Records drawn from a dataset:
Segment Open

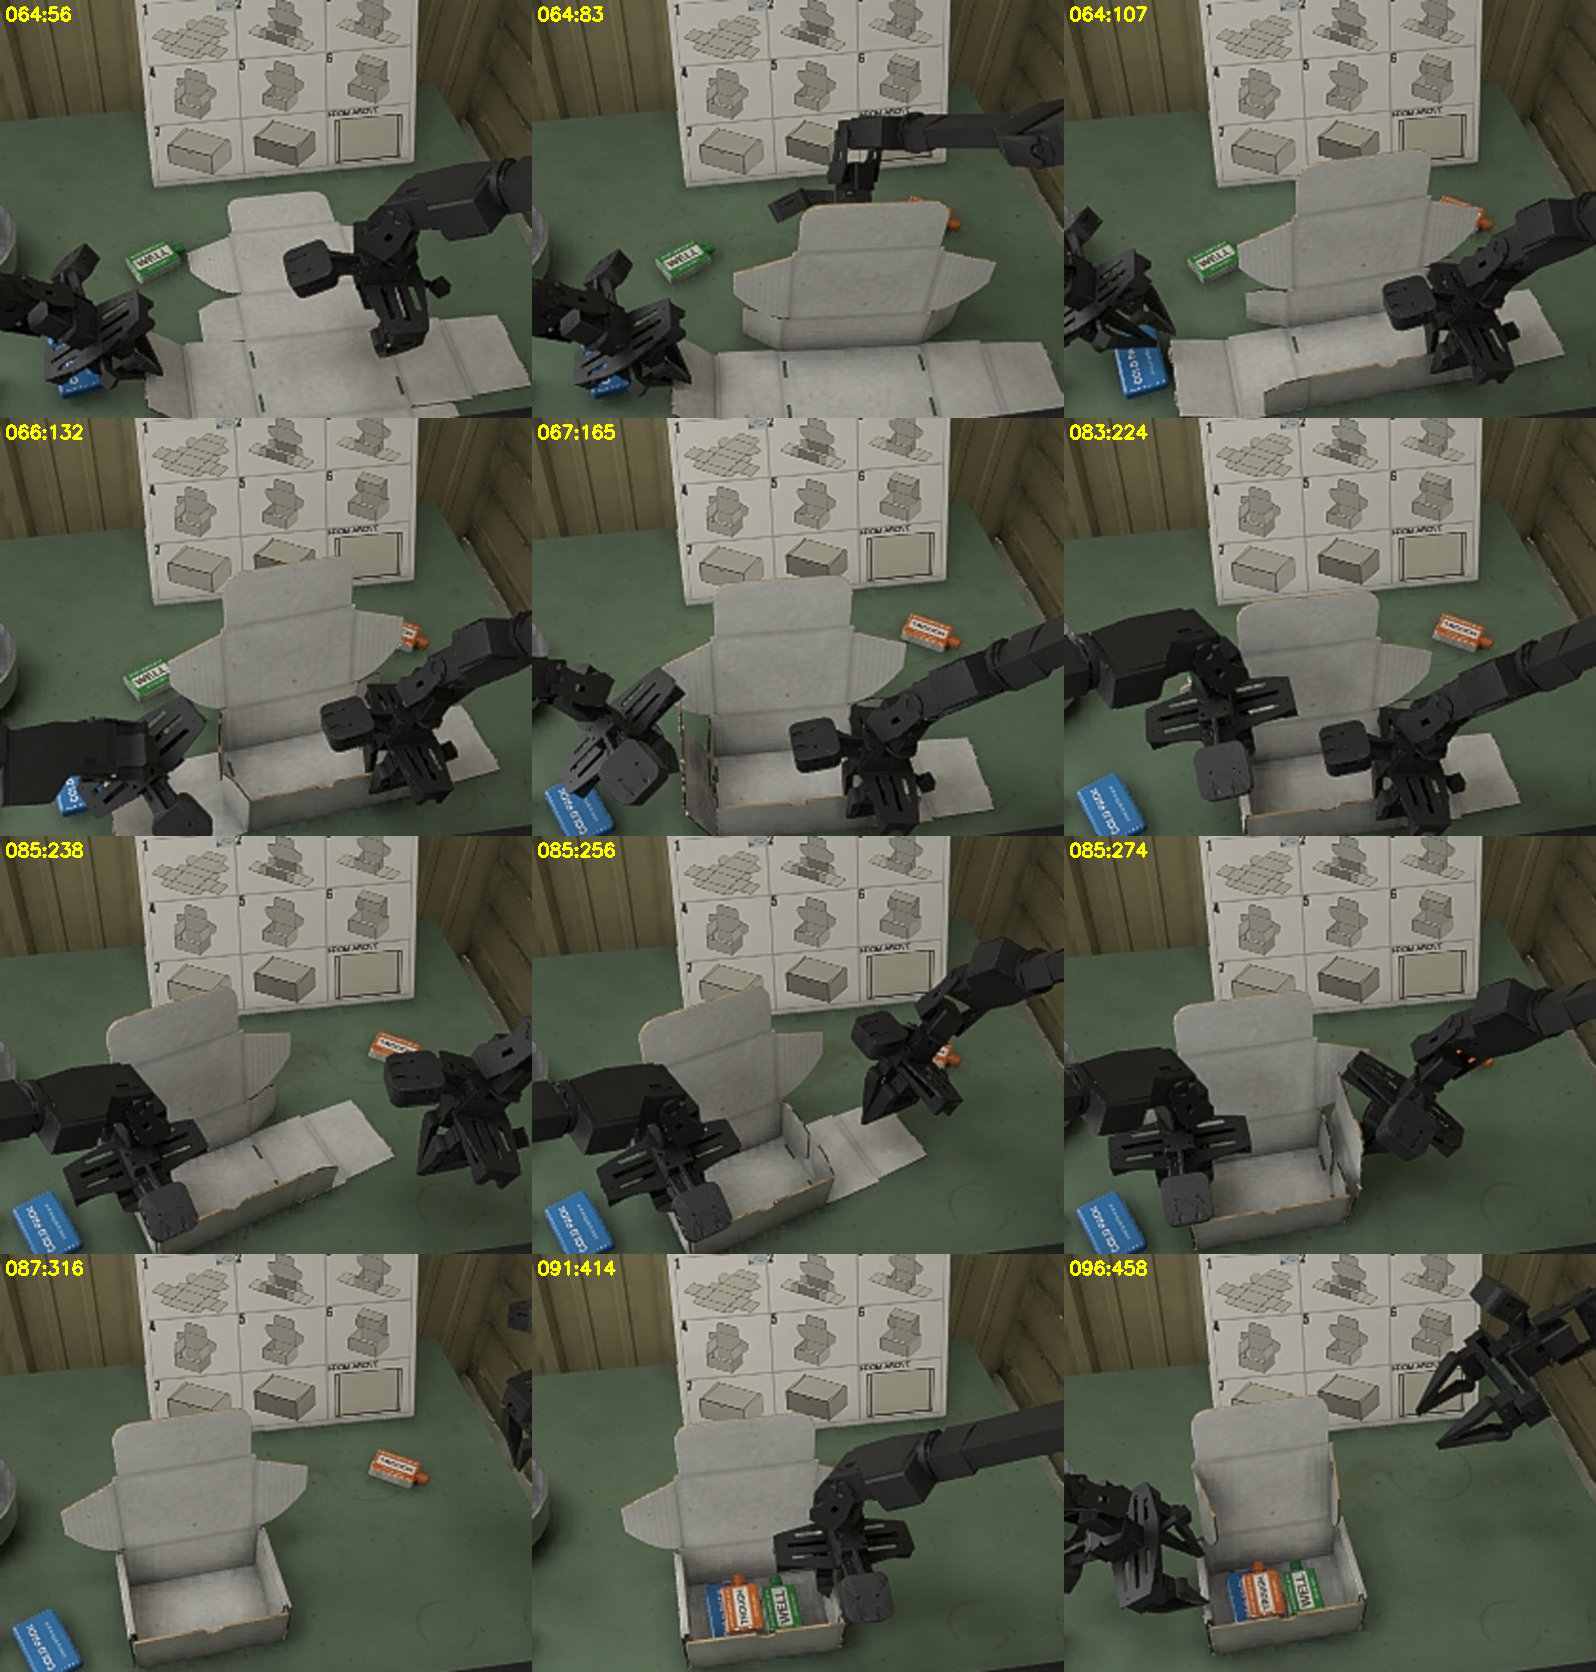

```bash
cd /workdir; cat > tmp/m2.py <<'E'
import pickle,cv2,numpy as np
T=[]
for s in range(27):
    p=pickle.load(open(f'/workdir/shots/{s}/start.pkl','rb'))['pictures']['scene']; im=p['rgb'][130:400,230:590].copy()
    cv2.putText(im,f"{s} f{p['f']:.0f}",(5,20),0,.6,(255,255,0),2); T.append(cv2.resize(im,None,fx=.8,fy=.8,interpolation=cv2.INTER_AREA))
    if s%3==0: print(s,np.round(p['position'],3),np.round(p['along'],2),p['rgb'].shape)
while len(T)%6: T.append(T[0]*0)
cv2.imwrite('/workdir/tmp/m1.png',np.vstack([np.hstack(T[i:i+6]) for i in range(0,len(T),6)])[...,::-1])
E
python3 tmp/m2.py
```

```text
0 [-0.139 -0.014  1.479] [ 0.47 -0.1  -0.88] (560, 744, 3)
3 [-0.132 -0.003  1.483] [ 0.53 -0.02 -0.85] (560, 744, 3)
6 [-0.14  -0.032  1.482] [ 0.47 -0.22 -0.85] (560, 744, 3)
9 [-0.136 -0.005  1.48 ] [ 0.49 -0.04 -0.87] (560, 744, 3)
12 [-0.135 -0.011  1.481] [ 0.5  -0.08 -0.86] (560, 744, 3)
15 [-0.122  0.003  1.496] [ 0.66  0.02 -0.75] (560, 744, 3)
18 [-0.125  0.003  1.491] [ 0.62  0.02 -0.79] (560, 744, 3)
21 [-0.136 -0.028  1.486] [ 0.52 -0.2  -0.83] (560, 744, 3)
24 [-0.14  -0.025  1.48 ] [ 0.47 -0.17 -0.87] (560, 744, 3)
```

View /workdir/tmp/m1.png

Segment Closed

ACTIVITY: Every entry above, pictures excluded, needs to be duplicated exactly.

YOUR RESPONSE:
```bash
cd /workdir; cat > tmp/m2.py <<'E'
import pickle,cv2,numpy as np
T=[]
for s in range(27):
    p=pickle.load(open(f'/workdir/shots/{s}/start.pkl','rb'))['pictures']['scene']; im=p['rgb'][130:400,230:590].copy()
    cv2.putText(im,f"{s} f{p['f']:.0f}",(5,20),0,.6,(255,255,0),2); T.append(cv2.resize(im,None,fx=.8,fy=.8,interpolation=cv2.INTER_AREA))
    if s%3==0: print(s,np.round(p['position'],3),np.round(p['along'],2),p['rgb'].shape)
while len(T)%6: T.append(T[0]*0)
cv2.imwrite('/workdir/tmp/m1.png',np.vstack([np.hstack(T[i:i+6]) for i in range(0,len(T),6)])[...,::-1])
E
python3 tmp/m2.py
```

```text
0 [-0.139 -0.014  1.479] [ 0.47 -0.1  -0.88] (560, 744, 3)
3 [-0.132 -0.003  1.483] [ 0.53 -0.02 -0.85] (560, 744, 3)
6 [-0.14  -0.032  1.482] [ 0.47 -0.22 -0.85] (560, 744, 3)
9 [-0.136 -0.005  1.48 ] [ 0.49 -0.04 -0.87] (560, 744, 3)
12 [-0.135 -0.011  1.481] [ 0.5  -0.08 -0.86] (560, 744, 3)
15 [-0.122  0.003  1.496] [ 0.66  0.02 -0.75] (560, 744, 3)
18 [-0.125  0.003  1.491] [ 0.62  0.02 -0.79] (560, 744, 3)
21 [-0.136 -0.028  1.486] [ 0.52 -0.2  -0.83] (560, 744, 3)
24 [-0.14  -0.025  1.48 ] [ 0.47 -0.17 -0.87] (560, 744, 3)
```

View /workdir/tmp/m1.png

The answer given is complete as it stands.